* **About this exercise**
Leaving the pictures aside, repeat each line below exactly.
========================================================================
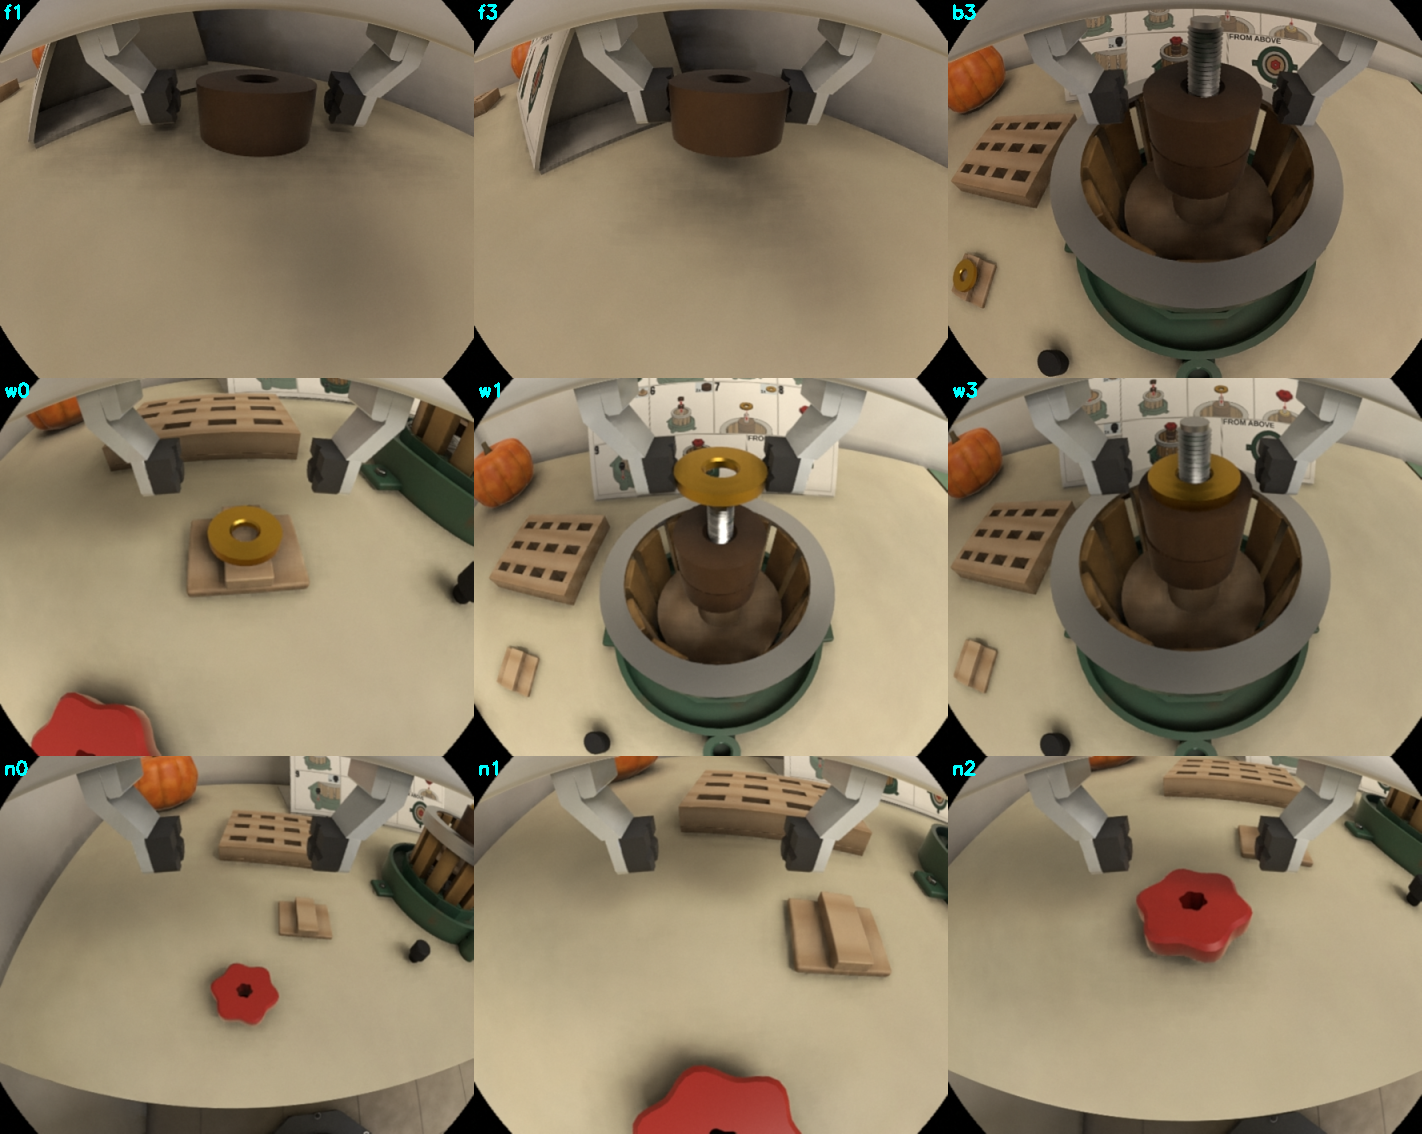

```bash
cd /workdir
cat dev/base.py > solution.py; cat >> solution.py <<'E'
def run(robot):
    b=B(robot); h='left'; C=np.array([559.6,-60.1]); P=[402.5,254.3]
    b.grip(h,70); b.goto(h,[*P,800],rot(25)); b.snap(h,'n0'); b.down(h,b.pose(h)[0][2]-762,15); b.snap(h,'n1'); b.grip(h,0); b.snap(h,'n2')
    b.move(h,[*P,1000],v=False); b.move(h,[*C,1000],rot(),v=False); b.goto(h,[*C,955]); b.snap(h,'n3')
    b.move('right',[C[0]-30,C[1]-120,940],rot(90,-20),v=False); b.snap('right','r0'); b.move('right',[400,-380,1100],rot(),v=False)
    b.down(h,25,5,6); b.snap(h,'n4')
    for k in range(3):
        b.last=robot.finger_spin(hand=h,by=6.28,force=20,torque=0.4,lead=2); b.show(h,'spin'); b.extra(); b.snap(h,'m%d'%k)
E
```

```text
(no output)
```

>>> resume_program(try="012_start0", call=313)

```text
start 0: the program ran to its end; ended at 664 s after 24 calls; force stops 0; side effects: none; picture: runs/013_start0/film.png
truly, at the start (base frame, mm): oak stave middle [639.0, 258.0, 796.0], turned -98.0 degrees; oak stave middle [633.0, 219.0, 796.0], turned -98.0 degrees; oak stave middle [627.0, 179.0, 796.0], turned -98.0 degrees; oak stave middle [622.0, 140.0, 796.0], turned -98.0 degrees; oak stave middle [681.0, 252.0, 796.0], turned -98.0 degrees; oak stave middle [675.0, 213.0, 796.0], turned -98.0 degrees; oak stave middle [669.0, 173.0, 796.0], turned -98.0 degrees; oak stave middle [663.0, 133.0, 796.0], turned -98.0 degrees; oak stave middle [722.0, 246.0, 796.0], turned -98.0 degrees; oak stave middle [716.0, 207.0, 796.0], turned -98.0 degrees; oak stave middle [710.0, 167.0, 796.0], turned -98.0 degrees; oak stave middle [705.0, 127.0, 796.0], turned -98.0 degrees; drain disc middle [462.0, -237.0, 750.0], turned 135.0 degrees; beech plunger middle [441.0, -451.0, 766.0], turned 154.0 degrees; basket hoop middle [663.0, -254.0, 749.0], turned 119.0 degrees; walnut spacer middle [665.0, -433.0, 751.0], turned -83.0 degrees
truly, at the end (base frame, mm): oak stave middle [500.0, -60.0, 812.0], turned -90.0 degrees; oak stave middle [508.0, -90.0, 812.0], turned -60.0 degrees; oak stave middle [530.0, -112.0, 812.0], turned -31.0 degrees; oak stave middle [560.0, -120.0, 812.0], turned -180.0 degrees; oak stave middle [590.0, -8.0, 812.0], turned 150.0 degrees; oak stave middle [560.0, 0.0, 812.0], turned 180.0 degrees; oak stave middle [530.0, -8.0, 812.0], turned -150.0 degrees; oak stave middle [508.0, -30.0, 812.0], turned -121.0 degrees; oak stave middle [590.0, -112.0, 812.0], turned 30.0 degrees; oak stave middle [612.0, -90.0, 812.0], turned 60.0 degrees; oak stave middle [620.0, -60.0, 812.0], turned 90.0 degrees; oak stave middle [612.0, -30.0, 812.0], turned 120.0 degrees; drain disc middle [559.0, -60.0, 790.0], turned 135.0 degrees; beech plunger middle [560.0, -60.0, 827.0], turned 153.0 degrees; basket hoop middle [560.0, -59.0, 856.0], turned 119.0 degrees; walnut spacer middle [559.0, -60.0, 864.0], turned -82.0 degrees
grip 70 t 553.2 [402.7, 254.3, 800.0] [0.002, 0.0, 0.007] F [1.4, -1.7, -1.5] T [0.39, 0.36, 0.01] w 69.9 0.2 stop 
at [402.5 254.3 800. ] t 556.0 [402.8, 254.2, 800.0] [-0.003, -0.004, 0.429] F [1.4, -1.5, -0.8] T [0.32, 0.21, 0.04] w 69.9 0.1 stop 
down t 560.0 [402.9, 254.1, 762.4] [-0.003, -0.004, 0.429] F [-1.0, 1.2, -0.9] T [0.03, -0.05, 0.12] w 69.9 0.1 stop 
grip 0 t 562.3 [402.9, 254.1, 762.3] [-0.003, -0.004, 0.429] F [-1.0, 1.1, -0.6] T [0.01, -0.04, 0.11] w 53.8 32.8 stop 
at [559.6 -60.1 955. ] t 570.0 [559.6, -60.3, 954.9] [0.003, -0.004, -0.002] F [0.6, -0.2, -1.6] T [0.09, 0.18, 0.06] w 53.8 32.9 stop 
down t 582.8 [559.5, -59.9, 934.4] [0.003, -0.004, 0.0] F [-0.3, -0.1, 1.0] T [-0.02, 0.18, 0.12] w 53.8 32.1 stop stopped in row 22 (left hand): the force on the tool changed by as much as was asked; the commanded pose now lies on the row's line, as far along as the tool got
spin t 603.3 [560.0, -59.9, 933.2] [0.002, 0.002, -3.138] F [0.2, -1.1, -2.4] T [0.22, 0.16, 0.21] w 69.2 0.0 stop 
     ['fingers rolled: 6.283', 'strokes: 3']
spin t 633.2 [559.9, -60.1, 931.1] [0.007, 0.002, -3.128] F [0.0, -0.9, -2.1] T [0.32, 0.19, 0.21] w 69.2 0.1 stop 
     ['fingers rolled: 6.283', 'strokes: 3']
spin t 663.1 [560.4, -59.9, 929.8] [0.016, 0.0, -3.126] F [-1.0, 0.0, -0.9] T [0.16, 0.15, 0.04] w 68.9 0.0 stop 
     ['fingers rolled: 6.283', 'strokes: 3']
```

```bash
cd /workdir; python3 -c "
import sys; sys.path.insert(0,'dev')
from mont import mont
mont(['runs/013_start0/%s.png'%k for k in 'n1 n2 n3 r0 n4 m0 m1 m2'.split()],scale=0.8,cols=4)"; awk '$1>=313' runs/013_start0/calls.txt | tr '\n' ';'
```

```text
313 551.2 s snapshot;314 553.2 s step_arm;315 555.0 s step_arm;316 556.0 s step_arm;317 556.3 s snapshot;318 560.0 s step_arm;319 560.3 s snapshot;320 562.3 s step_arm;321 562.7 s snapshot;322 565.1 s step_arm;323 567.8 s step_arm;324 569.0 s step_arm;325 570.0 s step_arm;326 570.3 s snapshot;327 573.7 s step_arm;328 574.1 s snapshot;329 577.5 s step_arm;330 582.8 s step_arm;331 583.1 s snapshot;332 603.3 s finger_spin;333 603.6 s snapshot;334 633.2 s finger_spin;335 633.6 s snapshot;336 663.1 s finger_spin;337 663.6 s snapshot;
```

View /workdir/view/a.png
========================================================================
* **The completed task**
```bash
cd /workdir
cat dev/base.py > solution.py; cat >> solution.py <<'E'
def run(robot):
    b=B(robot); h='left'; C=np.array([559.6,-60.1]); P=[402.5,254.3]
    b.grip(h,70); b.goto(h,[*P,800],rot(25)); b.snap(h,'n0'); b.down(h,b.pose(h)[0][2]-762,15); b.snap(h,'n1'); b.grip(h,0); b.snap(h,'n2')
    b.move(h,[*P,1000],v=False); b.move(h,[*C,1000],rot(),v=False); b.goto(h,[*C,955]); b.snap(h,'n3')
    b.move('right',[C[0]-30,C[1]-120,940],rot(90,-20),v=False); b.snap('right','r0'); b.move('right',[400,-380,1100],rot(),v=False)
    b.down(h,25,5,6); b.snap(h,'n4')
    for k in range(3):
        b.last=robot.finger_spin(hand=h,by=6.28,force=20,torque=0.4,lead=2); b.show(h,'spin'); b.extra(); b.snap(h,'m%d'%k)
E
```

```text
(no output)
```

>>> resume_program(try="012_start0", call=313)

```text
start 0: the program ran to its end; ended at 664 s after 24 calls; force stops 0; side effects: none; picture: runs/013_start0/film.png
truly, at the start (base frame, mm): oak stave middle [639.0, 258.0, 796.0], turned -98.0 degrees; oak stave middle [633.0, 219.0, 796.0], turned -98.0 degrees; oak stave middle [627.0, 179.0, 796.0], turned -98.0 degrees; oak stave middle [622.0, 140.0, 796.0], turned -98.0 degrees; oak stave middle [681.0, 252.0, 796.0], turned -98.0 degrees; oak stave middle [675.0, 213.0, 796.0], turned -98.0 degrees; oak stave middle [669.0, 173.0, 796.0], turned -98.0 degrees; oak stave middle [663.0, 133.0, 796.0], turned -98.0 degrees; oak stave middle [722.0, 246.0, 796.0], turned -98.0 degrees; oak stave middle [716.0, 207.0, 796.0], turned -98.0 degrees; oak stave middle [710.0, 167.0, 796.0], turned -98.0 degrees; oak stave middle [705.0, 127.0, 796.0], turned -98.0 degrees; drain disc middle [462.0, -237.0, 750.0], turned 135.0 degrees; beech plunger middle [441.0, -451.0, 766.0], turned 154.0 degrees; basket hoop middle [663.0, -254.0, 749.0], turned 119.0 degrees; walnut spacer middle [665.0, -433.0, 751.0], turned -83.0 degrees
truly, at the end (base frame, mm): oak stave middle [500.0, -60.0, 812.0], turned -90.0 degrees; oak stave middle [508.0, -90.0, 812.0], turned -60.0 degrees; oak stave middle [530.0, -112.0, 812.0], turned -31.0 degrees; oak stave middle [560.0, -120.0, 812.0], turned -180.0 degrees; oak stave middle [590.0, -8.0, 812.0], turned 150.0 degrees; oak stave middle [560.0, 0.0, 812.0], turned 180.0 degrees; oak stave middle [530.0, -8.0, 812.0], turned -150.0 degrees; oak stave middle [508.0, -30.0, 812.0], turned -121.0 degrees; oak stave middle [590.0, -112.0, 812.0], turned 30.0 degrees; oak stave middle [612.0, -90.0, 812.0], turned 60.0 degrees; oak stave middle [620.0, -60.0, 812.0], turned 90.0 degrees; oak stave middle [612.0, -30.0, 812.0], turned 120.0 degrees; drain disc middle [559.0, -60.0, 790.0], turned 135.0 degrees; beech plunger middle [560.0, -60.0, 827.0], turned 153.0 degrees; basket hoop middle [560.0, -59.0, 856.0], turned 119.0 degrees; walnut spacer middle [559.0, -60.0, 864.0], turned -82.0 degrees
grip 70 t 553.2 [402.7, 254.3, 800.0] [0.002, 0.0, 0.007] F [1.4, -1.7, -1.5] T [0.39, 0.36, 0.01] w 69.9 0.2 stop 
at [402.5 254.3 800. ] t 556.0 [402.8, 254.2, 800.0] [-0.003, -0.004, 0.429] F [1.4, -1.5, -0.8] T [0.32, 0.21, 0.04] w 69.9 0.1 stop 
down t 560.0 [402.9, 254.1, 762.4] [-0.003, -0.004, 0.429] F [-1.0, 1.2, -0.9] T [0.03, -0.05, 0.12] w 69.9 0.1 stop 
grip 0 t 562.3 [402.9, 254.1, 762.3] [-0.003, -0.004, 0.429] F [-1.0, 1.1, -0.6] T [0.01, -0.04, 0.11] w 53.8 32.8 stop 
at [559.6 -60.1 955. ] t 570.0 [559.6, -60.3, 954.9] [0.003, -0.004, -0.002] F [0.6, -0.2, -1.6] T [0.09, 0.18, 0.06] w 53.8 32.9 stop 
down t 582.8 [559.5, -59.9, 934.4] [0.003, -0.004, 0.0] F [-0.3, -0.1, 1.0] T [-0.02, 0.18, 0.12] w 53.8 32.1 stop stopped in row 22 (left hand): the force on the tool changed by as much as was asked; the commanded pose now lies on the row's line, as far along as the tool got
spin t 603.3 [560.0, -59.9, 933.2] [0.002, 0.002, -3.138] F [0.2, -1.1, -2.4] T [0.22, 0.16, 0.21] w 69.2 0.0 stop 
     ['fingers rolled: 6.283', 'strokes: 3']
spin t 633.2 [559.9, -60.1, 931.1] [0.007, 0.002, -3.128] F [0.0, -0.9, -2.1] T [0.32, 0.19, 0.21] w 69.2 0.1 stop 
     ['fingers rolled: 6.283', 'strokes: 3']
spin t 663.1 [560.4, -59.9, 929.8] [0.016, 0.0, -3.126] F [-1.0, 0.0, -0.9] T [0.16, 0.15, 0.04] w 68.9 0.0 stop 
     ['fingers rolled: 6.283', 'strokes: 3']
```

```bash
cd /workdir; python3 -c "
import sys; sys.path.insert(0,'dev')
from mont import mont
mont(['runs/013_start0/%s.png'%k for k in 'n1 n2 n3 r0 n4 m0 m1 m2'.split()],scale=0.8,cols=4)"; awk '$1>=313' runs/013_start0/calls.txt | tr '\n' ';'
```

```text
313 551.2 s snapshot;314 553.2 s step_arm;315 555.0 s step_arm;316 556.0 s step_arm;317 556.3 s snapshot;318 560.0 s step_arm;319 560.3 s snapshot;320 562.3 s step_arm;321 562.7 s snapshot;322 565.1 s step_arm;323 567.8 s step_arm;324 569.0 s step_arm;325 570.0 s step_arm;326 570.3 s snapshot;327 573.7 s step_arm;328 574.1 s snapshot;329 577.5 s step_arm;330 582.8 s step_arm;331 583.1 s snapshot;332 603.3 s finger_spin;333 603.6 s snapshot;334 633.2 s finger_spin;335 633.6 s snapshot;336 663.1 s finger_spin;337 663.6 s snapshot;
```

View /workdir/view/a.png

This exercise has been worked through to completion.